Beaujean has changed that story but not as much as Tamara Rojo who has set her ballet in the Crimean war of the mid-19th century (see Raymonda An epic journey of love and courage on the English National Ballet website). In Beaujean's version, Abd al-Rahman is a friend of Raymonda's grandfather and she falls in love with him.  There is a sword fight between Jean and al-Rahman when Jean finds out that the latter has won Raymonda's affections but Raymonda stops the fight before anyone is killed.  Jean slopes off and Raymonda marries al-Rahman in Hungary. 

In my review of the Bolshoi's performance, I mentioned that Raymonda had been created for Pierina Legnani who pioneered the 32 fouettés in the seduction scene in Swan Lake. It is not surprising that there is some very demanding choreography for the leading lady.  In today's streaming, Raymonda was danced by Maia Makhateli with grace but also breathtaking virtuosity.  I was particularly impressed by a sequence in the second act where, after several fouettés, she was gathered up by Young Gyu Choi, performed what looked like a grand battement and was immediately flung into a fish dive.

Sadly the company did not publish a downloadable cast list and I was not quick enough to write down the names of artists and roles as they flashed across the screen at the beginning and end. I have already commended Makhateli. She was ably supported by Young Gyu Choi who danced Abd al-Rahman and Semyon Velichko. I recognized several of the other principals and soloists but I can not remember their roles except Sandor who was danced by Jozef Varga.  Everyone danced well.  All are to be congratulated.

Although much of Petipa's choreography seems to have been preserved there were some obvious additions.  My guess is that the dance by al-Rahman's retainers in the second act had more in common with Jerome Robbins than Petipa was created for this production.  If so, I make no complaints about it because it worked.
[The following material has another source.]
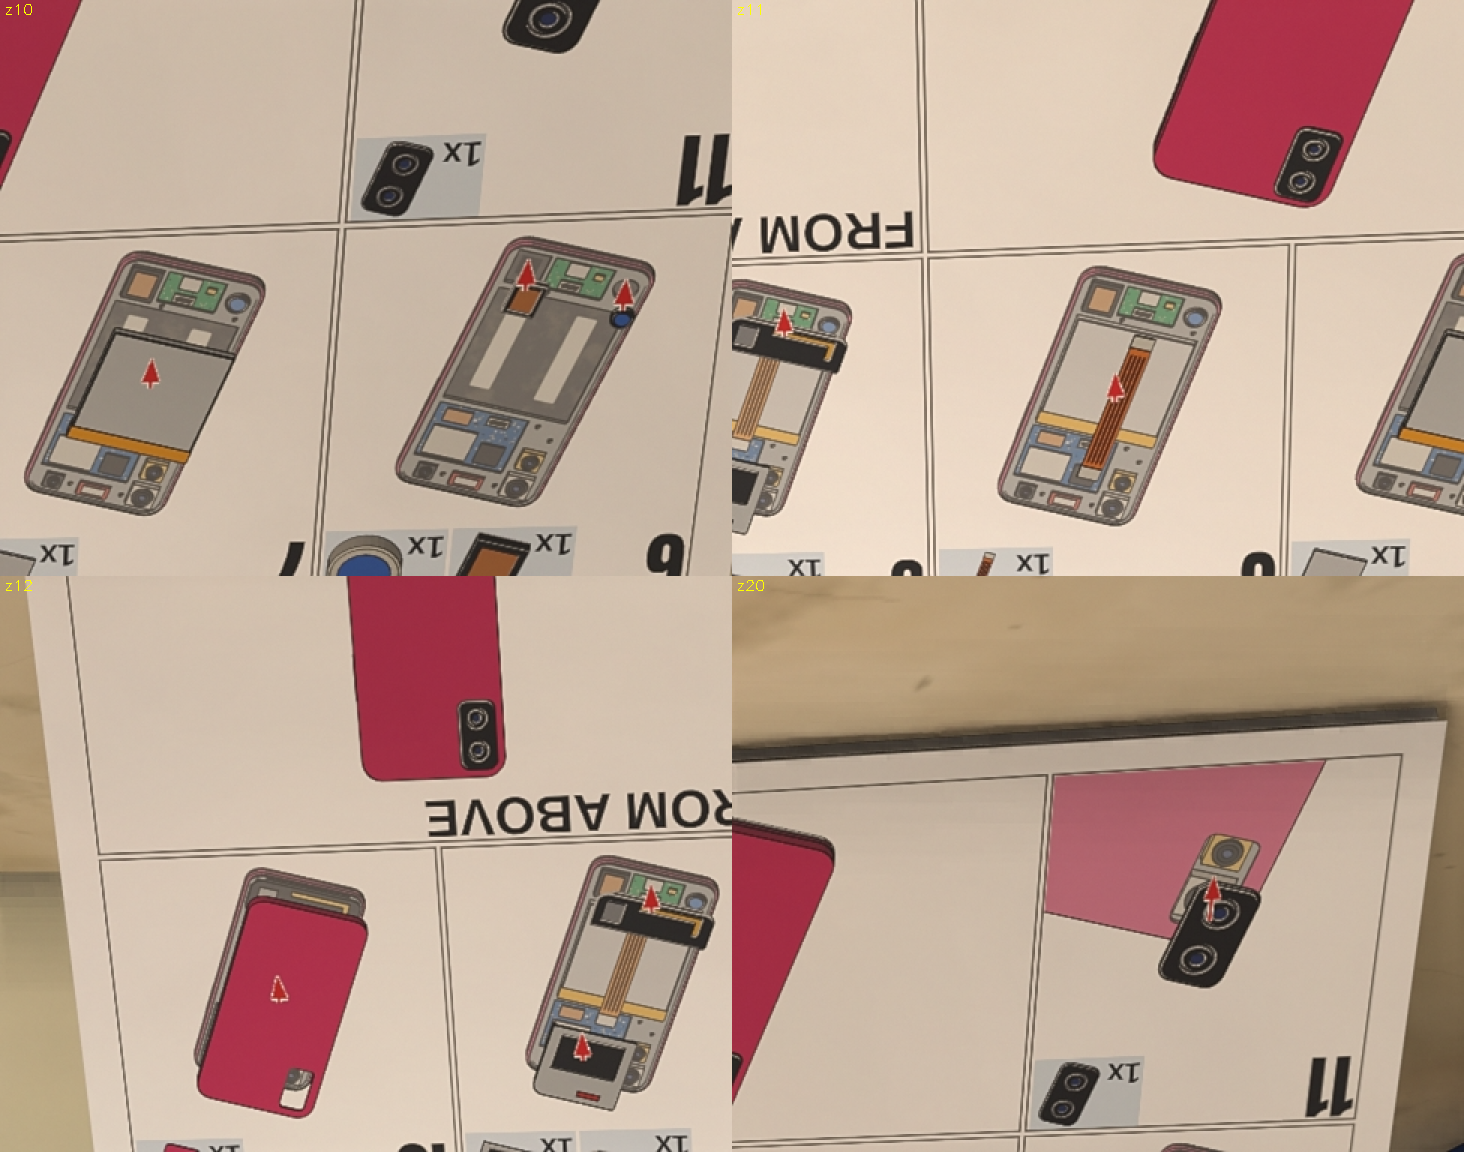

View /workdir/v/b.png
Even on a small screen Kaplan's sets and costumes shone through.  I had been impressed by his work on The Great Gatsby but the designs for Raymonda were on an altogether different order of lavishness.

One of the compensations for watching this live streaming was that a camera was placed at the back of the orchestra pit.   It enabled viewers to watch the conductor from the musician's angle and the audience beyond for a few moments during the overture to the third act.  That is a view that an audience would never see in a theatre or indeed in most screenings.  It felt briefly like being inside the performance.

Watching live streaming has left me with conflicting emotions.   On the one hand, I now know what I missed which saddens me.  On the other hand, it is better than not seeing any of the show at all which cheers me.  I don't think this emotional conflict can be resolved until I see the show on stage.  With any luck, I will get another chance in the next few years.